Começou na Síria cansada de guerra. Em dezembro de 2018, Donald Trump retirou 2 mil soldados americanos do país. Não foi apenas uma manobra no terreno. Como Barack Obama havia feito no Iraque, o presidente republicano estava reduzindo a influência americana no Oriente Médio. Vladimir Putin, que colocou os russos no lamaçal sírio em 2015, aumentou a presença no front, firmou posição ao lado de Bashar al-Assad e foi o responsável por segurá-lo no poder.
A guerra ainda não acabou, mas as ações do Estado Islâmico no país foram reduzidas, a oposição acabou massacrada e Putin ensaia a posição de pacificador — mesmo que do lado de um ditador sanguinário. Hoje, quem dá as cartas no Oriente Médio não são, sozinhos, a Casa Branca e seus aliados de ocasião.
Como exímio jogador de xadrez, Putin é especialista em ocupar na geopolítica o vácuo aberto por potências ocidentais _ em especial quando percebe que está perdendo influência em áreas que lhes são caras. Foi assim no Oriente Médio, mais explosivo campo de batalha entre Estados Unidos e Rússia. É assim na Península Coreana.

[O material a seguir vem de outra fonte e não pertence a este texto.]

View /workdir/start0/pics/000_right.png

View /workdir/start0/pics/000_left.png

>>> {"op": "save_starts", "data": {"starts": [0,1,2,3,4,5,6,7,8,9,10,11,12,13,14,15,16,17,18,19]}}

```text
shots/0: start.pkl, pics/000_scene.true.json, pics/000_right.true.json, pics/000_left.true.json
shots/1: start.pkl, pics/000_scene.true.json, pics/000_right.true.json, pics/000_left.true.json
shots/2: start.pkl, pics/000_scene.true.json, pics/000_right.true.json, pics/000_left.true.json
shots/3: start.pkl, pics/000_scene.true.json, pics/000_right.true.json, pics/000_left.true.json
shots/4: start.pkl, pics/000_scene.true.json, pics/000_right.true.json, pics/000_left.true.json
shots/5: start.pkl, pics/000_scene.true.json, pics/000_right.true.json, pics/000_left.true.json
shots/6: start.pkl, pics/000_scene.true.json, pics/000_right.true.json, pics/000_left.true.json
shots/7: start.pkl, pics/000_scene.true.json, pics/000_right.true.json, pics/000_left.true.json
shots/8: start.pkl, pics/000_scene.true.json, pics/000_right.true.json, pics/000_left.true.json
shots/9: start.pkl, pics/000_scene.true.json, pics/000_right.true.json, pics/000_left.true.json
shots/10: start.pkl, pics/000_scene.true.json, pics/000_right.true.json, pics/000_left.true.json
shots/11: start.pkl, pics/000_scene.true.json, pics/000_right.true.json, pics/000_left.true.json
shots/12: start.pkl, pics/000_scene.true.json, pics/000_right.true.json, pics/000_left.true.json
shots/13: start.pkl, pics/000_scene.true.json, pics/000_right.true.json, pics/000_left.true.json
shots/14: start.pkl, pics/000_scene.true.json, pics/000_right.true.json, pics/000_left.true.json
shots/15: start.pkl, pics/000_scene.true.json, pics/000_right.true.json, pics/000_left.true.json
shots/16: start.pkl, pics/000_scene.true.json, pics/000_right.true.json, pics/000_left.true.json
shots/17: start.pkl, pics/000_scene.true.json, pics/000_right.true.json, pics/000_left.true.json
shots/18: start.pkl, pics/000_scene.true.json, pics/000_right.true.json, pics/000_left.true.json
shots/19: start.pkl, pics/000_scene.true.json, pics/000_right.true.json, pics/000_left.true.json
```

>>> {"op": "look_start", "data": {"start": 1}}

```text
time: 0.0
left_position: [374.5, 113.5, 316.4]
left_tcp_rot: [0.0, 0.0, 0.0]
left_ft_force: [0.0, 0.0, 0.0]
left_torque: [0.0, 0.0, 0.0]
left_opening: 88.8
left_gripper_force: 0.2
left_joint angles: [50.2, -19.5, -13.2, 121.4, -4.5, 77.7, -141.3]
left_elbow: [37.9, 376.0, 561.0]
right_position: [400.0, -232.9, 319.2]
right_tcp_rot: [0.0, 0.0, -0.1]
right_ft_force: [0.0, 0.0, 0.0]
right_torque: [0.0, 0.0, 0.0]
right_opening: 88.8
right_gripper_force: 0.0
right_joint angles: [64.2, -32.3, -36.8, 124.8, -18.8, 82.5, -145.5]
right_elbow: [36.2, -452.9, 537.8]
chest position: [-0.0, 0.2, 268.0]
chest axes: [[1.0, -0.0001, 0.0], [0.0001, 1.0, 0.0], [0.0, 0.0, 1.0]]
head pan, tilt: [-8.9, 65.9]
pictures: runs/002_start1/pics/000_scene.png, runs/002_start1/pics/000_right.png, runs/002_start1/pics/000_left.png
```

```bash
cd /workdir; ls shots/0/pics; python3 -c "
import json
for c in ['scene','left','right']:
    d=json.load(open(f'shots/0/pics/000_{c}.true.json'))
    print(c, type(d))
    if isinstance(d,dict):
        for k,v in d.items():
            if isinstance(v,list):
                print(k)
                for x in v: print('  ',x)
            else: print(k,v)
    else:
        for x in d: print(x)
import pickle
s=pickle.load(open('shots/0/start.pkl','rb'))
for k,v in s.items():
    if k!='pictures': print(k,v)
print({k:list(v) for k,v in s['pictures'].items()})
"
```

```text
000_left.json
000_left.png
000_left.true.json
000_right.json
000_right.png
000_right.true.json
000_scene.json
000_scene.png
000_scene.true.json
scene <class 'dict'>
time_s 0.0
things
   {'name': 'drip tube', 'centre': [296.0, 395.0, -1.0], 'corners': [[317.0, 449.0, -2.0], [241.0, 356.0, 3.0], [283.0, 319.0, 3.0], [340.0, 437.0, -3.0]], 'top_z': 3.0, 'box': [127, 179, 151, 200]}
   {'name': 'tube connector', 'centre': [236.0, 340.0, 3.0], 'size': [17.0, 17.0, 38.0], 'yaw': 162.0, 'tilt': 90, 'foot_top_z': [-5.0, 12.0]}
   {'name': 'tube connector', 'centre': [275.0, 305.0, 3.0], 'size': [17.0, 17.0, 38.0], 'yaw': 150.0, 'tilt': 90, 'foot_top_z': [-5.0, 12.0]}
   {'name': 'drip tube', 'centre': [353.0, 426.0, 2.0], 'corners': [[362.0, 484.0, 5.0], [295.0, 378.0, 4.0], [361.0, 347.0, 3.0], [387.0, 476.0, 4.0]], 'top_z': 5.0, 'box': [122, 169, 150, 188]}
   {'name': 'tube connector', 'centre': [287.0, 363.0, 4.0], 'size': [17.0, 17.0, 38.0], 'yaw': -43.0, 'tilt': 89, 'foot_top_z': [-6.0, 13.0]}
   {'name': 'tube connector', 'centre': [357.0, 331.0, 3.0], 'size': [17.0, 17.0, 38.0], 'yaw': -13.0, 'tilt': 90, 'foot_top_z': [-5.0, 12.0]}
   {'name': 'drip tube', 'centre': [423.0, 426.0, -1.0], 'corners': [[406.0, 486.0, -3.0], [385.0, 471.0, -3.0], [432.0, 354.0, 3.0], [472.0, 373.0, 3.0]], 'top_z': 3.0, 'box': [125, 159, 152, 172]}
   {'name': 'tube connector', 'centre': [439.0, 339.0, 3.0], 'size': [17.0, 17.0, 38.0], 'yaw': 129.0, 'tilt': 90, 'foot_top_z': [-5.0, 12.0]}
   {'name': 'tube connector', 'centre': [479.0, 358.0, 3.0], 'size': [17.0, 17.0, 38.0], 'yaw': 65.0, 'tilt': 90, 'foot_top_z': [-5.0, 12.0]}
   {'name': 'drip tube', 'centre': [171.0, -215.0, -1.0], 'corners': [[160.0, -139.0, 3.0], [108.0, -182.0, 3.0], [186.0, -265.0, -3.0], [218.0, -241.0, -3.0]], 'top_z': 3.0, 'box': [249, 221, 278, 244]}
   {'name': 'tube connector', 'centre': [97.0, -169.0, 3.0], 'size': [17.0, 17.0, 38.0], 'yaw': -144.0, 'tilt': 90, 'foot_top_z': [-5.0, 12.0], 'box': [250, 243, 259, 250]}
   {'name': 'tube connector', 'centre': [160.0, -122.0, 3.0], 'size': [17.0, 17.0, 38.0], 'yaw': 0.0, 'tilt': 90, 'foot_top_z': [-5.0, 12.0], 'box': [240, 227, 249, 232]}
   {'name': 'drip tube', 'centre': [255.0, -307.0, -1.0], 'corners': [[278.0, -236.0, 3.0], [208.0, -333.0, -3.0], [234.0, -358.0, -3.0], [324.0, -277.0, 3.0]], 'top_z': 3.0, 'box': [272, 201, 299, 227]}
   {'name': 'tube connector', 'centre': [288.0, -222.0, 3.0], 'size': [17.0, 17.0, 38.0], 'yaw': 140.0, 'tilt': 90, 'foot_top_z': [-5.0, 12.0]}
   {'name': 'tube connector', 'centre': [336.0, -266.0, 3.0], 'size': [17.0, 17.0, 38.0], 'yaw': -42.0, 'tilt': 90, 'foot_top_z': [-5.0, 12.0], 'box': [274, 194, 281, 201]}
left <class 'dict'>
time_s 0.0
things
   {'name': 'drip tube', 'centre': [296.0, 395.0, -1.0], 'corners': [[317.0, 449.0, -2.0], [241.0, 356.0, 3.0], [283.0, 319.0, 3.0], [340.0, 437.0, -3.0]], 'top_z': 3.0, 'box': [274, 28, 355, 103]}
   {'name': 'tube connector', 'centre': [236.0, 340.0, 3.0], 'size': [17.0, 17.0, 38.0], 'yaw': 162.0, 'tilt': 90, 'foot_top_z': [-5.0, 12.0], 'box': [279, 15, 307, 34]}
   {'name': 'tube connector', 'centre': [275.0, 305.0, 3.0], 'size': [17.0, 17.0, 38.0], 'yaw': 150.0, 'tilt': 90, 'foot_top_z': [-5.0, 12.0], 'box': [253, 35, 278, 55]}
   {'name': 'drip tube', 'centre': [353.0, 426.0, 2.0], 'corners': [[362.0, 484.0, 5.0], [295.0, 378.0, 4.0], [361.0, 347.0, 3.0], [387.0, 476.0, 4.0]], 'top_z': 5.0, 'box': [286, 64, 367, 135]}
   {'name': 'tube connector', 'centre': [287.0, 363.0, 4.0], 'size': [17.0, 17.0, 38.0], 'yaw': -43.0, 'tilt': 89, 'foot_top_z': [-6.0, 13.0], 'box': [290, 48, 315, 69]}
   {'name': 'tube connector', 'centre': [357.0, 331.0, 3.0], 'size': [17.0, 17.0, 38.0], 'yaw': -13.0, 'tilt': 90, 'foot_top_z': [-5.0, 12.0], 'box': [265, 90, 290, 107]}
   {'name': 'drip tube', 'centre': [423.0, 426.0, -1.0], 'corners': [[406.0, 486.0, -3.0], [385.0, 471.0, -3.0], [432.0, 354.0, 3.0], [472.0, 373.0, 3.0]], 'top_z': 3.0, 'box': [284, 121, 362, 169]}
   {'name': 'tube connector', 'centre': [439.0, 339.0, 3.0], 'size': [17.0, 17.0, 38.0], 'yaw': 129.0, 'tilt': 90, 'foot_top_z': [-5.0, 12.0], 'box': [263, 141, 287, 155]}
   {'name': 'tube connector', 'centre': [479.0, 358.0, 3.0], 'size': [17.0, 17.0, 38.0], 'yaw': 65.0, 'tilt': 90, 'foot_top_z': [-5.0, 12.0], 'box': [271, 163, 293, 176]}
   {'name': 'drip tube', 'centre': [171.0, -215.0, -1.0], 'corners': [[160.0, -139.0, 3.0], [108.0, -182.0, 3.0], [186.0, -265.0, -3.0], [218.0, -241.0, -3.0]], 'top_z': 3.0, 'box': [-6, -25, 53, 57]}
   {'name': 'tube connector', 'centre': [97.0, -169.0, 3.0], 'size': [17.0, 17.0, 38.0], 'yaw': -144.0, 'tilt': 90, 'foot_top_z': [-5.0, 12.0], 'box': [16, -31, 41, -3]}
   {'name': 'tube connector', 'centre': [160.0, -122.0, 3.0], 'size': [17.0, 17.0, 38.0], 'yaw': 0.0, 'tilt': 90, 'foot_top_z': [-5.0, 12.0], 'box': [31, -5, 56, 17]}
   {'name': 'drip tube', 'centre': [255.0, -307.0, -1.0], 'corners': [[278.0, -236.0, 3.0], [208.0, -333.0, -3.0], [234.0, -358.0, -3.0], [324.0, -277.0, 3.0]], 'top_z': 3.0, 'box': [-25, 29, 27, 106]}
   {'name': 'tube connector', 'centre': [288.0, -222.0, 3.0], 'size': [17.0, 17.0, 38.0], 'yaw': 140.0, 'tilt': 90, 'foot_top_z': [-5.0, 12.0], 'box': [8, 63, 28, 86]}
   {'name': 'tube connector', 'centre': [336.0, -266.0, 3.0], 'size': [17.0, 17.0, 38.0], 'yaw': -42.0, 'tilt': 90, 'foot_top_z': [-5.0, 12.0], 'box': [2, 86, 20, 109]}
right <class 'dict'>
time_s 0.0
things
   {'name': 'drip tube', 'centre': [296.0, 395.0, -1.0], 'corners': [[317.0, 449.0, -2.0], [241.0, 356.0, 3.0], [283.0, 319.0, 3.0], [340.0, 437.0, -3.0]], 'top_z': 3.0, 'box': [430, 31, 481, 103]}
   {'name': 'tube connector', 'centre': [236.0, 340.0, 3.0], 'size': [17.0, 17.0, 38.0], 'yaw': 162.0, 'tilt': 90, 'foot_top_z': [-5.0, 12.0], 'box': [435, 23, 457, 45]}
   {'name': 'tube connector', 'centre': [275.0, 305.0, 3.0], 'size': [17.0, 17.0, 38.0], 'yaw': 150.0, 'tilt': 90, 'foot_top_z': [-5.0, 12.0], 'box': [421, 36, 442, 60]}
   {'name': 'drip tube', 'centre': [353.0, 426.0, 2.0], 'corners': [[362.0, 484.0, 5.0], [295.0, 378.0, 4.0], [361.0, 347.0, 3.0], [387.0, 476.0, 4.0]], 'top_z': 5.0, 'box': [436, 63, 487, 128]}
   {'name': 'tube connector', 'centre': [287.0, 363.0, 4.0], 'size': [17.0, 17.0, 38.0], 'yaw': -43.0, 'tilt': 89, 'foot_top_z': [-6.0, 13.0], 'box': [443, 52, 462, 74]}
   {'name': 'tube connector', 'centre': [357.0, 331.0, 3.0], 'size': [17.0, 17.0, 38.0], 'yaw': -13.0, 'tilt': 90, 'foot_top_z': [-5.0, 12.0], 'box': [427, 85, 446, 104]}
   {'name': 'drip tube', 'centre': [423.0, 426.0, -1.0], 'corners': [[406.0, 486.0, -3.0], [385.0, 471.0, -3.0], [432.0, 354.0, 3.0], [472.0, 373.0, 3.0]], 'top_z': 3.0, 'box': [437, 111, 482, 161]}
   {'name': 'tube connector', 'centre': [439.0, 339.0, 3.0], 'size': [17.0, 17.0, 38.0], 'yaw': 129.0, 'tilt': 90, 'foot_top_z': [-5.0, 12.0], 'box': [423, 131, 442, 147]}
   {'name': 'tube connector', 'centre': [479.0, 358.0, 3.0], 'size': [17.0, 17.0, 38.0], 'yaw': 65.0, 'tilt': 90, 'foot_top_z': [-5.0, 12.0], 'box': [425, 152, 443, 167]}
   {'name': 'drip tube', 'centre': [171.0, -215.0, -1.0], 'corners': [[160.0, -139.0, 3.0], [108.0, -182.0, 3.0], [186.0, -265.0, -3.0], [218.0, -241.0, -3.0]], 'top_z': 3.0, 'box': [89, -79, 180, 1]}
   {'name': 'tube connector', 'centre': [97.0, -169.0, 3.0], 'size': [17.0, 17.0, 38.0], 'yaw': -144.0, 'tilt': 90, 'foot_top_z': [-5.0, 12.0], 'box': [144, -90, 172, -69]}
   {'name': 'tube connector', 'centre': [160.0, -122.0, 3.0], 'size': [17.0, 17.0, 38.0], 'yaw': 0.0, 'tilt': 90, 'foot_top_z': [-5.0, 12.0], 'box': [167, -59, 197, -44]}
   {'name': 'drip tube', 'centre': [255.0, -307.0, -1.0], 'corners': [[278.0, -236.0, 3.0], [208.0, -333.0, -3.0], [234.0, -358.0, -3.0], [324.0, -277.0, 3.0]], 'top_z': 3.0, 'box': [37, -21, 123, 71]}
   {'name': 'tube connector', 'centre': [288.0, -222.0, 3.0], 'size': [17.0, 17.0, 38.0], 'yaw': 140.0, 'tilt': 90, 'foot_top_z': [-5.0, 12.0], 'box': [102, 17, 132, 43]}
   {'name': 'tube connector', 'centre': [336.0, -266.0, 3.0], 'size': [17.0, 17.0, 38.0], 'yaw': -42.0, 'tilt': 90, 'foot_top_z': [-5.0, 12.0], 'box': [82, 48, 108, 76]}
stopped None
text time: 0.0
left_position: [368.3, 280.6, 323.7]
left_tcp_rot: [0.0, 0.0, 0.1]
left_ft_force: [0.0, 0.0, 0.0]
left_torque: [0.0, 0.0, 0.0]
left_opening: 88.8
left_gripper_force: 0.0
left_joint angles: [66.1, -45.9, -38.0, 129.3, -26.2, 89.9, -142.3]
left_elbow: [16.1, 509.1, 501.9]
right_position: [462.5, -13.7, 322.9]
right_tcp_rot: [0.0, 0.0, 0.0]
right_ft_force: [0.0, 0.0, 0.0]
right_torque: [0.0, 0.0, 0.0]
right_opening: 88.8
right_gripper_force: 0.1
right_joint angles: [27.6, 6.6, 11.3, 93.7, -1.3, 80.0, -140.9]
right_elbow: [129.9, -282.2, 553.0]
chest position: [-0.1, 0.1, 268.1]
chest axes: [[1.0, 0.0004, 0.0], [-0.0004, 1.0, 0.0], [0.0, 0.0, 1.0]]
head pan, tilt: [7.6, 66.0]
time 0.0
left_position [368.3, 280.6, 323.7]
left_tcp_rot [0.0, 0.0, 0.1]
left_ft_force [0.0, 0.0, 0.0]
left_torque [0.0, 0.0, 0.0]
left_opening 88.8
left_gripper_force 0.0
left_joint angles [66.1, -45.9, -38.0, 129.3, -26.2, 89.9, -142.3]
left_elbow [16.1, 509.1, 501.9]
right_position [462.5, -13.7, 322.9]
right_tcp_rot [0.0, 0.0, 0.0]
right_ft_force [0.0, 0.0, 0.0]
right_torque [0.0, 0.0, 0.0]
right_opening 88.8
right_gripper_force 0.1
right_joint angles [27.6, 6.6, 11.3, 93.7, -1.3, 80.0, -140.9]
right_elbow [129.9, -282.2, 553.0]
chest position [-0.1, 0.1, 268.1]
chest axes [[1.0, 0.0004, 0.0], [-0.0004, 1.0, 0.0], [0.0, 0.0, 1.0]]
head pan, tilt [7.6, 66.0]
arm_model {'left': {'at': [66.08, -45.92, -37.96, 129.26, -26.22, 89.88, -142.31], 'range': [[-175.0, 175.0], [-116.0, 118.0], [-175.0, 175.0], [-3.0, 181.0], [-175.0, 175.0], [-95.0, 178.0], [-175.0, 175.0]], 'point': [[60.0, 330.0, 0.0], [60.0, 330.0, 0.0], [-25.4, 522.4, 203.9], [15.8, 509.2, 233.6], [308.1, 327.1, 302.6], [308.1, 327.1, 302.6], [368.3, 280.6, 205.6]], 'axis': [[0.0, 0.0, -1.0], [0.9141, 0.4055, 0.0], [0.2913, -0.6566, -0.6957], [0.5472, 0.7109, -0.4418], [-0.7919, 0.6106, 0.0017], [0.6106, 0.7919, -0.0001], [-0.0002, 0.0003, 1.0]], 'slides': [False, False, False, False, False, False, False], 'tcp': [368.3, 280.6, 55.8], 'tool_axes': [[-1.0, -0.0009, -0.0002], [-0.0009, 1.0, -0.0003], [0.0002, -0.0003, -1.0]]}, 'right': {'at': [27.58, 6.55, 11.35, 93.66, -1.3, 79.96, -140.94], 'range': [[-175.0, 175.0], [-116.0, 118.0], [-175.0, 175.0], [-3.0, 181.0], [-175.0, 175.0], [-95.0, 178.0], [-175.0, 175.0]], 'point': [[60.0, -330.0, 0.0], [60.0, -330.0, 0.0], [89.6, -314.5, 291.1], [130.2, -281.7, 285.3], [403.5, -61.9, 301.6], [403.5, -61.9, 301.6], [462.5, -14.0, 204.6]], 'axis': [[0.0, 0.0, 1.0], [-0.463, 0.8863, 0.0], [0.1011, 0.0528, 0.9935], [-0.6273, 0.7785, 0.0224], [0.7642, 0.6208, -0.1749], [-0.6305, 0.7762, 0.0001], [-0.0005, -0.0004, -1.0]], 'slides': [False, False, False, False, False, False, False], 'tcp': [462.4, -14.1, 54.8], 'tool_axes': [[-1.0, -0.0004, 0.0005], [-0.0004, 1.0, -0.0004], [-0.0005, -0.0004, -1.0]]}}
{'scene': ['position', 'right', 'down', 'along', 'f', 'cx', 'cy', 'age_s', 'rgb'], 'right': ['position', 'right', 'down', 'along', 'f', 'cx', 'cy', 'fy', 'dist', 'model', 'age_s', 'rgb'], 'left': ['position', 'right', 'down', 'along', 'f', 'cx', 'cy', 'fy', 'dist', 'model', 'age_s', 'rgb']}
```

Percebendo o flanco que Trump havia escancarado em Hanói ao deixar a mesa de negociações antes da hora, o presidente russo lançou o canto da sereia sobre Kim Jong-un, convidando-o a ir Vladivostok. O diálogo nesses dois dias não teve os mesmos holofotes do primeiro encontro de Trump e Kim, em Singapura, mas o resultado é quase o mesmo: promessas de desnuclearização. A diferença é que agora, como Al-Assad no Oriente Médio, Kim tem um fiador de peso.
A participação da Rússia é também uma questão de prestígio e reputação. Com o lance, Putin recuperou a voz ativa na região _ que divide com a China e que estava sendo abafada pelos EUA. Na pior das hipóteses, o Kremlin pode ser visto como apoiador de ditadores ou violador de sanções da ONU que pesam sobre a Coreia do Norte. Na melhor, passará à história como contribuinte para, senão a pacificação da península coreana, no mínimo a contenção do arsenal atônico norte-coreano.
Os russos dispõem de uma diplomacia de alto nível, formada segundo preceitos do realismo político, escola de pensamento político que prega a ação dos Estados com intuito de maximizar ganhos individuais e aproveitar lapsos de adversários para extrair vitórias. Putin aproveitou os lapsos americanos na Síria e na Coreia do Norte. Residem aí lições que os Estados Unidos devem aprender senão quiserem perder também influência na América Latina: a falta de diálogo na Venezuela de Nicolás Maduro, por exemplo, é caminho aberto para Putin ocupar. O sinal já veio com o envio das aeronaves militares a Caracas e sucessivos bloqueios a ações mais severas contra o regime madurista no Conselho de Segurança.
No campo político, a Rússia é hoje a única potência que realmente faz contraponto à influência dos Estados Unidos no planeta. Ironicamente, a seu jeito e muitas vezes atropelando a democracia, Putin põe em prática uma versão russa da promessa de Trump de "fazer a América grande de novo".